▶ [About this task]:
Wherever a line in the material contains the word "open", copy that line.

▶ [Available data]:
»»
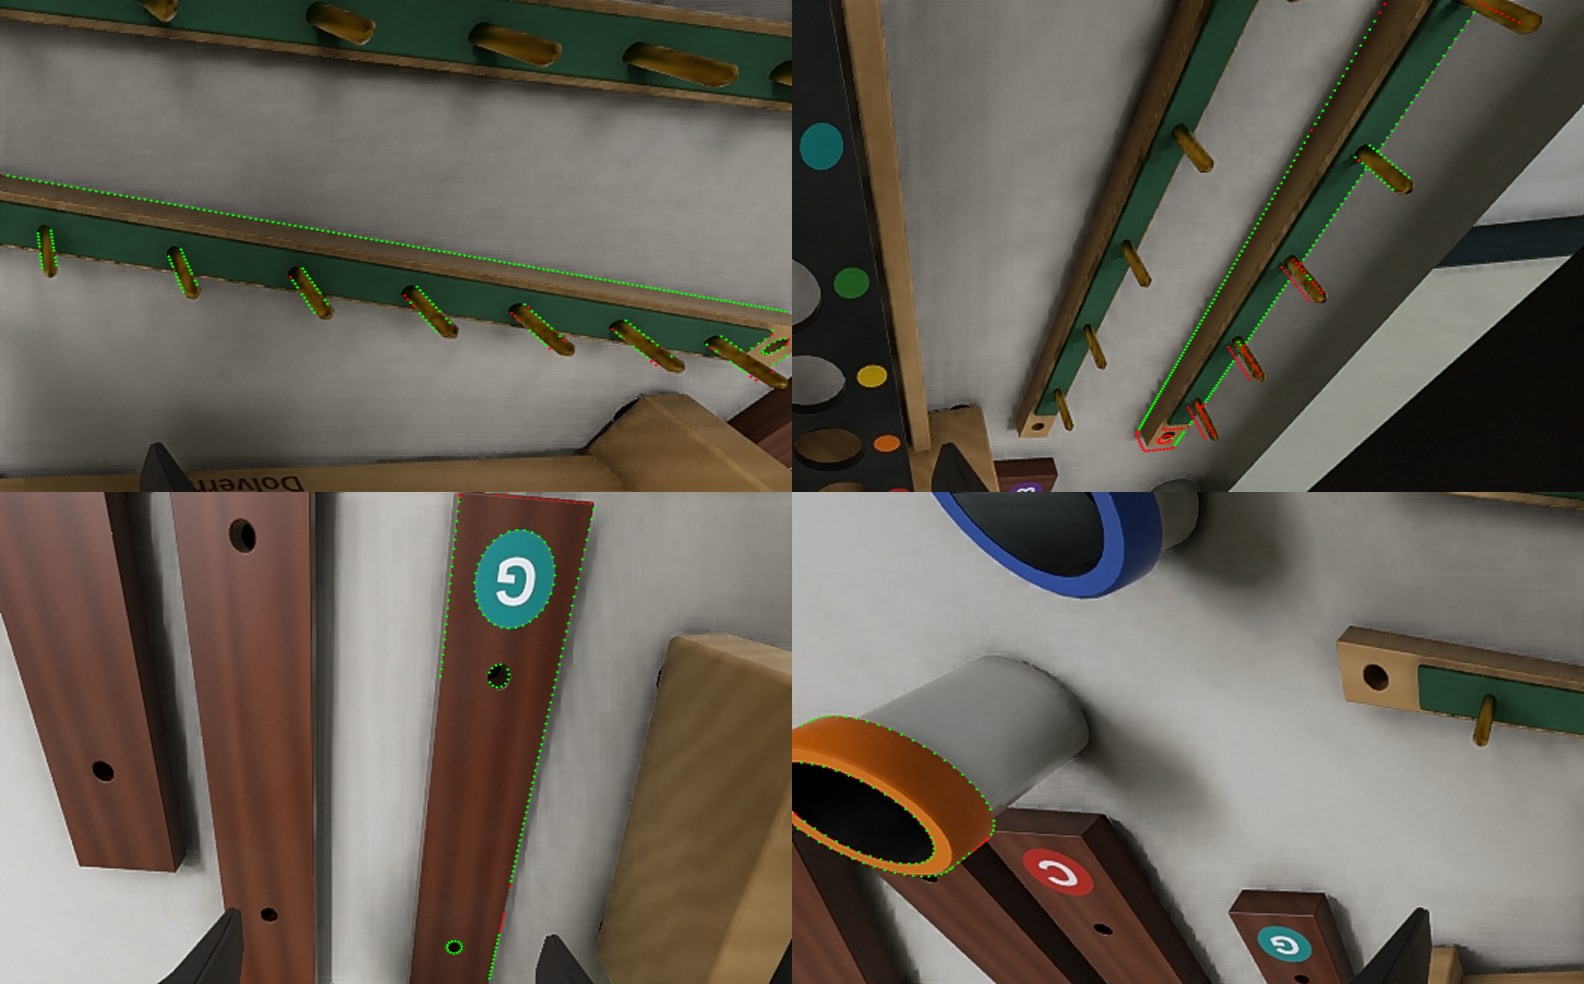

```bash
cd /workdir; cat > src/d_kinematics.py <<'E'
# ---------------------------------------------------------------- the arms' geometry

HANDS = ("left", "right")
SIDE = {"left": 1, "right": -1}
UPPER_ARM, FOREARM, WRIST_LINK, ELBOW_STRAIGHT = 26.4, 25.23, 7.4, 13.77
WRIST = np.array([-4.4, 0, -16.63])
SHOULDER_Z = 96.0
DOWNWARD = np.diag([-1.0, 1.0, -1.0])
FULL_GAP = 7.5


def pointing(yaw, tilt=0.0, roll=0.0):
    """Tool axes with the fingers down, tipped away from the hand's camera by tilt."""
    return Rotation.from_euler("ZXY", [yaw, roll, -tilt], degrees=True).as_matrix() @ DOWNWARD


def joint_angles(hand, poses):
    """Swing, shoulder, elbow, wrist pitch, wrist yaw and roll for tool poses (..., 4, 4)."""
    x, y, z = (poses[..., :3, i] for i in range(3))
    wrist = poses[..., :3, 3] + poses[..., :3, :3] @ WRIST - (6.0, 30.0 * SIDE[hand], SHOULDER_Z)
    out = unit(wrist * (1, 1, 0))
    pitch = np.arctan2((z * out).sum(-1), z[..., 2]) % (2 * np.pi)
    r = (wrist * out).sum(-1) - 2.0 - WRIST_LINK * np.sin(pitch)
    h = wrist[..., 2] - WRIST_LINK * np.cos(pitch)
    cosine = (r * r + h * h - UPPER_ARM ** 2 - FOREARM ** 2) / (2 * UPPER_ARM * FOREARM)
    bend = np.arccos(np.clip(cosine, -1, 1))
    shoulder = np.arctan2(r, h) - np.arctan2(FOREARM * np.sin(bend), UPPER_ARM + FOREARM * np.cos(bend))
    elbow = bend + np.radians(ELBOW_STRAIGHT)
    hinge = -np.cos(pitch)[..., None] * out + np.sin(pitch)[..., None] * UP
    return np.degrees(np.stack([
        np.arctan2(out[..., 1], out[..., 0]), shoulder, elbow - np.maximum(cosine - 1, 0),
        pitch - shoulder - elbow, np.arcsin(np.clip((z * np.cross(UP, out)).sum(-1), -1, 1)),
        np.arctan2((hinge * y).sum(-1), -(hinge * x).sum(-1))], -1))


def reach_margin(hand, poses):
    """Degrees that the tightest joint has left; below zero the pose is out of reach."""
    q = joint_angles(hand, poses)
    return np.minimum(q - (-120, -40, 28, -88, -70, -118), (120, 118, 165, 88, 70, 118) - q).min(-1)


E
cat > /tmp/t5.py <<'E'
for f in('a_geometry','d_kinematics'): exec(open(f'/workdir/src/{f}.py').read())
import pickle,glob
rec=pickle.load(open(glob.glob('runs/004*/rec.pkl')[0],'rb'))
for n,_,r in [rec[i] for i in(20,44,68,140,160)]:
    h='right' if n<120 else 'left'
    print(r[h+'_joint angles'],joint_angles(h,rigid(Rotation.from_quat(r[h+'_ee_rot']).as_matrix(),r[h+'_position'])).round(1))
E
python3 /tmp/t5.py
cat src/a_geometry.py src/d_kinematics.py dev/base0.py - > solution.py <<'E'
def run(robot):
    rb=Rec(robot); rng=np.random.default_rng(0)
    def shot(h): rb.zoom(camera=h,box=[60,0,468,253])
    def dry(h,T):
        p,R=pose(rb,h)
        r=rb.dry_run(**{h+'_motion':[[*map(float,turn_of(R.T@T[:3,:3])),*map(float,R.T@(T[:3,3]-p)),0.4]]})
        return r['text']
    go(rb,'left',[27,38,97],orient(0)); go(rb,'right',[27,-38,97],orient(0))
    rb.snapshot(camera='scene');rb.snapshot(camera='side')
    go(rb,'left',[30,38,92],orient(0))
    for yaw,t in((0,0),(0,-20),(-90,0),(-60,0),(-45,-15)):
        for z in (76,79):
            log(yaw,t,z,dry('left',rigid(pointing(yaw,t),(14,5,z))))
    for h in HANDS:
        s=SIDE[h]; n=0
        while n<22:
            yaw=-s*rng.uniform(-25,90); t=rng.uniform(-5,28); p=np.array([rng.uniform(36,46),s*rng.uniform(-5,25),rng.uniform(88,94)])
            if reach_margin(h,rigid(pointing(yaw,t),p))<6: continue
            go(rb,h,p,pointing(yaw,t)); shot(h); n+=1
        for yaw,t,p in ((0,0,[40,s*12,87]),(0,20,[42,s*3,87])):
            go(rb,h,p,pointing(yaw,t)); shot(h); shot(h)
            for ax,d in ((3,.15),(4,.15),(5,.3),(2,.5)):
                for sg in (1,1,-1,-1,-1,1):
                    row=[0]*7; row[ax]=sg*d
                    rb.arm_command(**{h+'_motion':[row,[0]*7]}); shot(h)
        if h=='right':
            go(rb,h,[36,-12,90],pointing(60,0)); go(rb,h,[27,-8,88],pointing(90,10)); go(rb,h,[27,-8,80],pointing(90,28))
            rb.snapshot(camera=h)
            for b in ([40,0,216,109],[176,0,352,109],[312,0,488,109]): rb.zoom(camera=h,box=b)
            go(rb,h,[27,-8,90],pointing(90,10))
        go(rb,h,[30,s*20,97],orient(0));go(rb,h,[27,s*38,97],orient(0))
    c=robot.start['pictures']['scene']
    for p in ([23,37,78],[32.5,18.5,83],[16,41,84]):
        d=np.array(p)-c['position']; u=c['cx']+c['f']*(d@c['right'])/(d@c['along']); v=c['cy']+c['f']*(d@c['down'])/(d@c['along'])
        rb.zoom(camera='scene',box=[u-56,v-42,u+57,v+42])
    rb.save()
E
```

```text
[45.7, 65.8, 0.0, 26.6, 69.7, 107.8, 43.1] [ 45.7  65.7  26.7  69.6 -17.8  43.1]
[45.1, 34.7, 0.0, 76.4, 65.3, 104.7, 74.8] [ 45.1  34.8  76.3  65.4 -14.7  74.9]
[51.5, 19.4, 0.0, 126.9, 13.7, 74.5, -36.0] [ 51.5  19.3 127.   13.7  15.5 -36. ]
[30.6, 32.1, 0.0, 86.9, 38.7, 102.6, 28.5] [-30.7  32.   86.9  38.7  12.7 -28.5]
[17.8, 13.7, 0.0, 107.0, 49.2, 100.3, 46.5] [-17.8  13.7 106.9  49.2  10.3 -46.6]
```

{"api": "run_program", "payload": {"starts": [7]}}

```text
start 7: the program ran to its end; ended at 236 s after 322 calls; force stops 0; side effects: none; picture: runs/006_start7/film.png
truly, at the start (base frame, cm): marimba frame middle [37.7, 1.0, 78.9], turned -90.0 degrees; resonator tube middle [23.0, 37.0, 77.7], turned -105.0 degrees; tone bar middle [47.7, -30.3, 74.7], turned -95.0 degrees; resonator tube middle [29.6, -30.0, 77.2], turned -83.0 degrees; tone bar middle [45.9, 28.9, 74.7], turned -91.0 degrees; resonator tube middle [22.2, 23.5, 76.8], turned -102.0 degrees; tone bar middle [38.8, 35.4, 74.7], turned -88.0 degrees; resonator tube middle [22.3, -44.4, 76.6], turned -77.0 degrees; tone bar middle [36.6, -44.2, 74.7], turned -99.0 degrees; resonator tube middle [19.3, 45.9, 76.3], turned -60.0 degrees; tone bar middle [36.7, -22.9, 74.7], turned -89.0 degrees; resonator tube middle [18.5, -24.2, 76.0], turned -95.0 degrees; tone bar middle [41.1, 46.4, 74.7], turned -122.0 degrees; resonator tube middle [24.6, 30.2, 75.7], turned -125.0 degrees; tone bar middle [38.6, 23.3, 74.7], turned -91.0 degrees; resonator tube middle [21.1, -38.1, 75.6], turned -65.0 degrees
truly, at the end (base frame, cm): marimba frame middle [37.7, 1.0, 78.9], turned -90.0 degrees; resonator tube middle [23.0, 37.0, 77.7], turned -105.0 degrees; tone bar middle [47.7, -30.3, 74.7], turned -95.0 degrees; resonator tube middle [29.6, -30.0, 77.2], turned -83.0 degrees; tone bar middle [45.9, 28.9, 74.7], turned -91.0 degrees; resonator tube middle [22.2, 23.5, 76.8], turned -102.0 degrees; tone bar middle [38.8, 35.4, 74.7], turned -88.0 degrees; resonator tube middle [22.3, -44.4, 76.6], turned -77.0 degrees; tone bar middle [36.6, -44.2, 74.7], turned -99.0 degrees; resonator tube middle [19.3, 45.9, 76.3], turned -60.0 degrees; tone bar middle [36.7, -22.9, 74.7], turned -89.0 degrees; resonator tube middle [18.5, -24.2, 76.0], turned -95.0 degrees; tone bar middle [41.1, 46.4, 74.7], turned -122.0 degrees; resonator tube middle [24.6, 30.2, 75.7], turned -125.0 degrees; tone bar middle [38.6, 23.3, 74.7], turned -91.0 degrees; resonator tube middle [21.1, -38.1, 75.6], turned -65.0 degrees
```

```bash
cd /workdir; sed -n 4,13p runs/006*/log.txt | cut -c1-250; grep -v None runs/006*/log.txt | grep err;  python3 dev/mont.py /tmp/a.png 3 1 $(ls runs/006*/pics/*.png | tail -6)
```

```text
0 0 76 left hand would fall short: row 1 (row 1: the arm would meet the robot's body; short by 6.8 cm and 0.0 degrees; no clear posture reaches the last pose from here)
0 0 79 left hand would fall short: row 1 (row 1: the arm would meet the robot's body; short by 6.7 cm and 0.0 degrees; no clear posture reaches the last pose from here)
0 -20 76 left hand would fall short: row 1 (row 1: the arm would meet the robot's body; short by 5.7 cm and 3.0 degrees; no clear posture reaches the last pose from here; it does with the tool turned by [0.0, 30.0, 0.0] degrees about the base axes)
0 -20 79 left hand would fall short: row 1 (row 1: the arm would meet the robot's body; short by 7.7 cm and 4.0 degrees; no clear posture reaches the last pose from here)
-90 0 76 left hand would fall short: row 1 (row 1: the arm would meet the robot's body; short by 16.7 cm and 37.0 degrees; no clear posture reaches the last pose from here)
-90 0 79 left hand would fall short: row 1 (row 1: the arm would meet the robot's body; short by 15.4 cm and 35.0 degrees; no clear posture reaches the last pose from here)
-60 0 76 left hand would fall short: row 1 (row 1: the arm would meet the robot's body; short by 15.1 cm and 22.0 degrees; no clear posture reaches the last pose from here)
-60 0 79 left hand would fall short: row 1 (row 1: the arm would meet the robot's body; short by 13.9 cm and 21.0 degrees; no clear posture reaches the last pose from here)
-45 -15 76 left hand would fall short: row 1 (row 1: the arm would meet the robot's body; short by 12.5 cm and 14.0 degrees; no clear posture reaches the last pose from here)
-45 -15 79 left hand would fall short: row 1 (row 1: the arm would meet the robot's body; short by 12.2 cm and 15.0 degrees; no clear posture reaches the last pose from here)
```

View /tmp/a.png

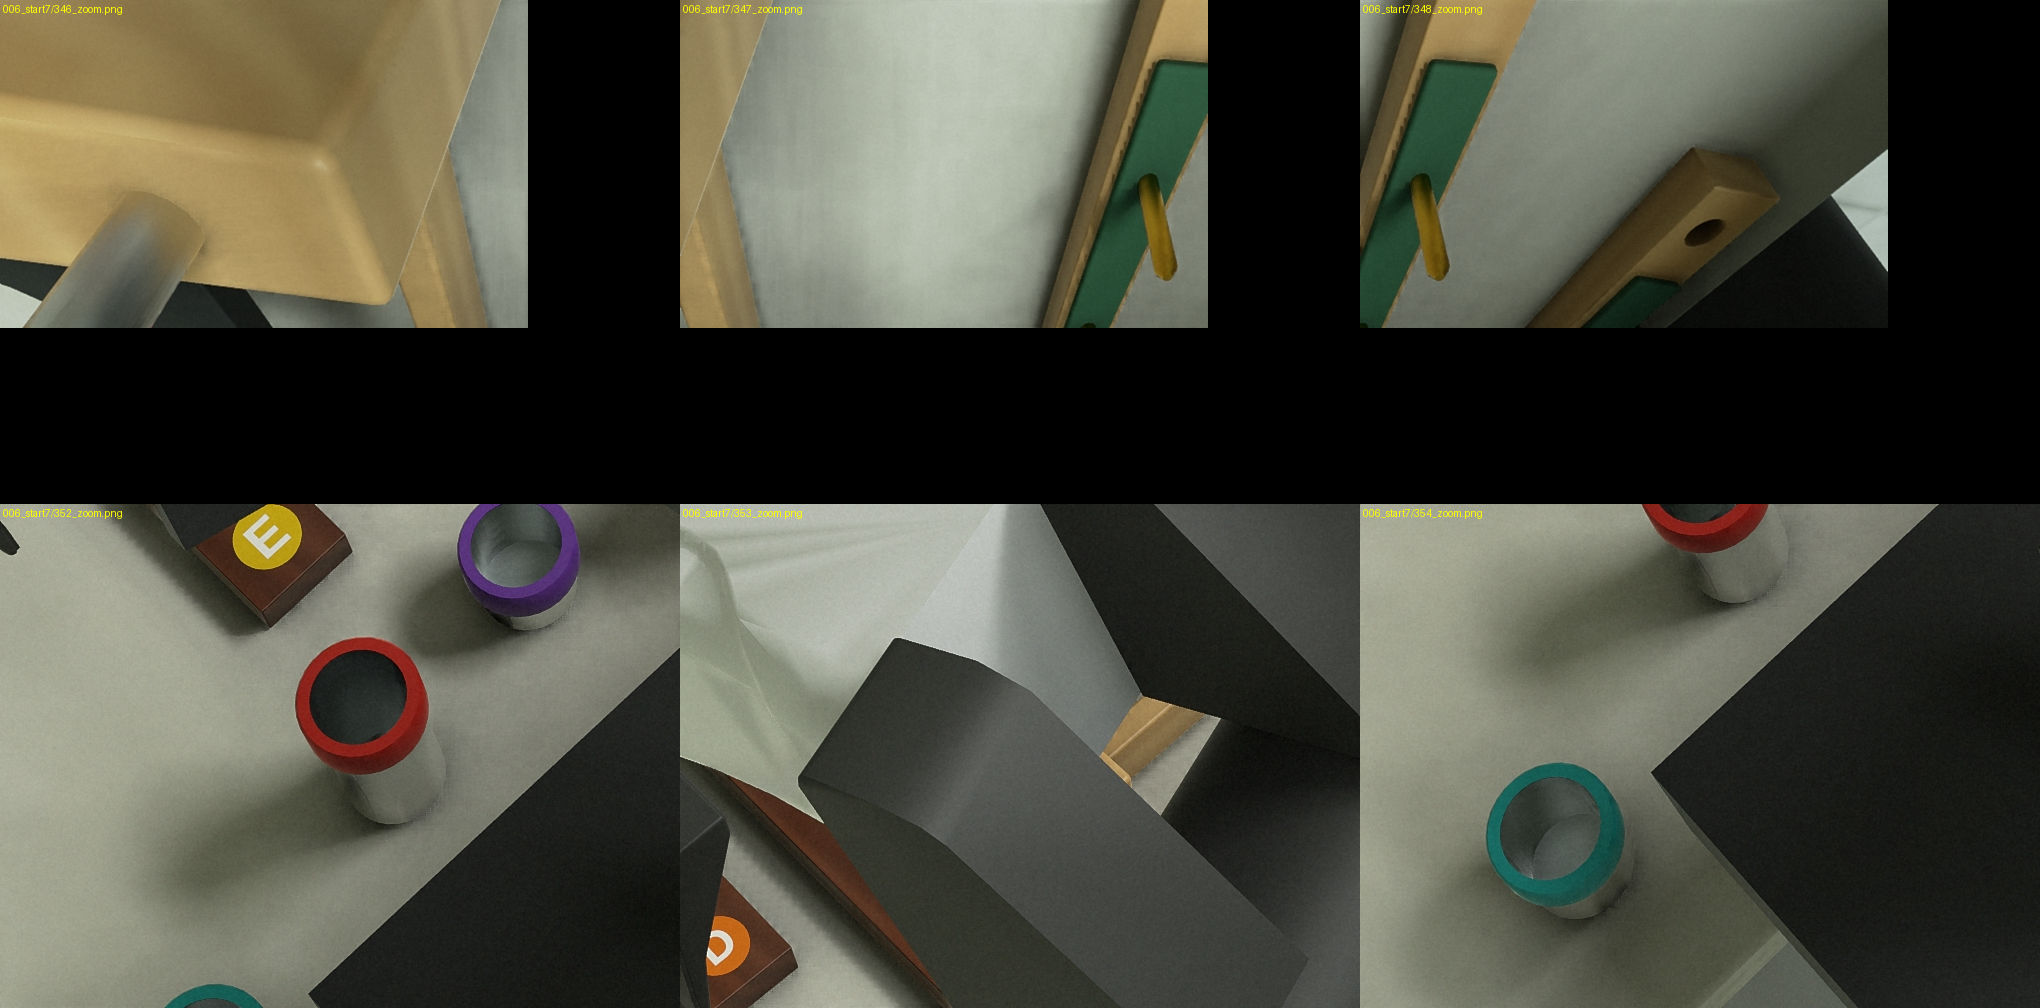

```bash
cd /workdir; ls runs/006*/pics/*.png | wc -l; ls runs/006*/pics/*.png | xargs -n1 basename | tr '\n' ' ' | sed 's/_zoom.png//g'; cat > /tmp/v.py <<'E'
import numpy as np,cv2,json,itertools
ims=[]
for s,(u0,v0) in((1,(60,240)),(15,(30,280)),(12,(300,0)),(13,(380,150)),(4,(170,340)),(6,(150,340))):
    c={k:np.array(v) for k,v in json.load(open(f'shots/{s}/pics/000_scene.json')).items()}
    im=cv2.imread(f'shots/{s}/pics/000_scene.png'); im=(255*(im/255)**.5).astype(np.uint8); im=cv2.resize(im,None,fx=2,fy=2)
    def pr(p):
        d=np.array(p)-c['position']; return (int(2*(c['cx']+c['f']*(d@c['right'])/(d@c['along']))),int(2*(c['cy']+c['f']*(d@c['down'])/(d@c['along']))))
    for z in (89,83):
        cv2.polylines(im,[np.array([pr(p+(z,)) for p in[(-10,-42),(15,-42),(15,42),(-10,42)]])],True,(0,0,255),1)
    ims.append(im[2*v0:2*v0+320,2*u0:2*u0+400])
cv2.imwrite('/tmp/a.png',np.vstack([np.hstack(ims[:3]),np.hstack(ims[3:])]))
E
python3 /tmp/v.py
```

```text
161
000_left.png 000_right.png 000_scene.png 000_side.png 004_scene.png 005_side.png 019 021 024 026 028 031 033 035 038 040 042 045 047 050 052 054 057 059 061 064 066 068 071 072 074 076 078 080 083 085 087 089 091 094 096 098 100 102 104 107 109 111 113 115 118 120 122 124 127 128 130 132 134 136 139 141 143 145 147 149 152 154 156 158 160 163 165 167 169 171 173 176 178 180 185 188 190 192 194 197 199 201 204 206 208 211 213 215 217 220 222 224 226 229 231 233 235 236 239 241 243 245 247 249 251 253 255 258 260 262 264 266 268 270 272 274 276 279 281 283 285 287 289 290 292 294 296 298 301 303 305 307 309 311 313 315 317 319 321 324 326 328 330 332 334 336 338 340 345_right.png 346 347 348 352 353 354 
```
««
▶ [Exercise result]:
for f in('a_geometry','d_kinematics'): exec(open(f'/workdir/src/{f}.py').read())
rec=pickle.load(open(glob.glob('runs/004*/rec.pkl')[0],'rb'))
    c={k:np.array(v) for k,v in json.load(open(f'shots/{s}/pics/000_scene.json')).items()}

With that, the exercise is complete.